Il fatto di ridurre tutto a valore di scambio produce una superficializzazione della vita sociale e quindi dell’individuo che tale vita dovrebbe animare. Questo uomo nuovo che riduce, è spinto a ridurre, la sua vita a sola superficie, è biocapitalizzato. Alla fine del volume Codeluppi sostiene che questa superficialità provoca instabilità e che essa – instabilità – è il frutto dell’autonomia acquisita del valore di scambio rispetto al valore d’suo; personalmente però ritengo più logico affermare che questa forma di vita ha tratti di instabilità proprio per la indissolubilità di valore d’uso e valore di scambio. Questo stato di fatto è sempre esistito, ma in altri tempi il valore d’uso determinava l’andamento delle cose, il peso possibile del valore di scambio. La posizione di indipendenza assunta da questo valore ‘sociale’ ha determinato l’aumento di instabilità di cui parla Codeluppi.

 Detto in altri termini, non si ha autonomia concreta del valore di scambio, ma solo un’autonomia fittizia, pubblicitaria, non sostanziale.

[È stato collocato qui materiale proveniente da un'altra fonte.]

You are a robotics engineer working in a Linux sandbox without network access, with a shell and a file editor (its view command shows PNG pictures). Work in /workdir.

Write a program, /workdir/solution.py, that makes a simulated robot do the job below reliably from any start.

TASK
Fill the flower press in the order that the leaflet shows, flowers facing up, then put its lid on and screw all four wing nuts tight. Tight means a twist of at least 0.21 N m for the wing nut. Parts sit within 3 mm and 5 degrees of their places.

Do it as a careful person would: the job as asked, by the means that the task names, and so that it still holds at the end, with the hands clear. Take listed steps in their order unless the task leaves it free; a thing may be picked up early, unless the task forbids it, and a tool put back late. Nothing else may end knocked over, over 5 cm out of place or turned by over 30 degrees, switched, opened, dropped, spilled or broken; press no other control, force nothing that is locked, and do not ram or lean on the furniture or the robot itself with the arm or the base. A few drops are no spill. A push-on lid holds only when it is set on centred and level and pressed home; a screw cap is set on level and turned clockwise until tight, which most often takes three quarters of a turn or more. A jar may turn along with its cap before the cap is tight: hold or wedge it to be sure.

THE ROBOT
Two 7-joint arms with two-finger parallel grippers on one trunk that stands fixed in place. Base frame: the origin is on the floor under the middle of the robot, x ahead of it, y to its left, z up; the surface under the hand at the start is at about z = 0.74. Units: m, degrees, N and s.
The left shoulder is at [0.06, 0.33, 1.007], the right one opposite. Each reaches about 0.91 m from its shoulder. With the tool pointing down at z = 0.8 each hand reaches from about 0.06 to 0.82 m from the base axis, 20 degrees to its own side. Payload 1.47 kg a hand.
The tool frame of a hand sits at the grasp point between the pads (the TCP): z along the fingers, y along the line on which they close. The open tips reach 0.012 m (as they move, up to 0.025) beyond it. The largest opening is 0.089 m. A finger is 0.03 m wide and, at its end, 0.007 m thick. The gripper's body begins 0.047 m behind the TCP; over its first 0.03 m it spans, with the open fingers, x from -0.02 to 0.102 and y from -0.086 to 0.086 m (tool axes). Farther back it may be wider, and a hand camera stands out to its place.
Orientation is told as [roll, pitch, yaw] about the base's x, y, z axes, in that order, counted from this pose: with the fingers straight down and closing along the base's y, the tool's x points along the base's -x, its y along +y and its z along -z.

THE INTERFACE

La soddisfazione del consumo di beni dotati di effettivo valore d’uso lascia l’individuo appagato e stabile, mentre il consumo del solo valore di scambio ingenera un meccanismo di replica sempre più assurdo che alla fine non conduce a nulla.

O meglio, conduce ad altra insoddisfazione, creando così la situazione ideale tramite cui il sistema di potere vigente si mantiene. Ma il fatto che il sistema abbia adottato la commerciabilità generale come metodo di controllo, potrebbe non essere altro che il segnale di una natura intima e sostanziale dell’essere umano. Se non vi è scelta possibile al di fuori del commercio – di conoscenza, di beni, di affetti – tra gli esseri umani, ben vanga la capitalizzazione della vita, a patto che di essa si faccia un buon uso, e non un cattivo scambio.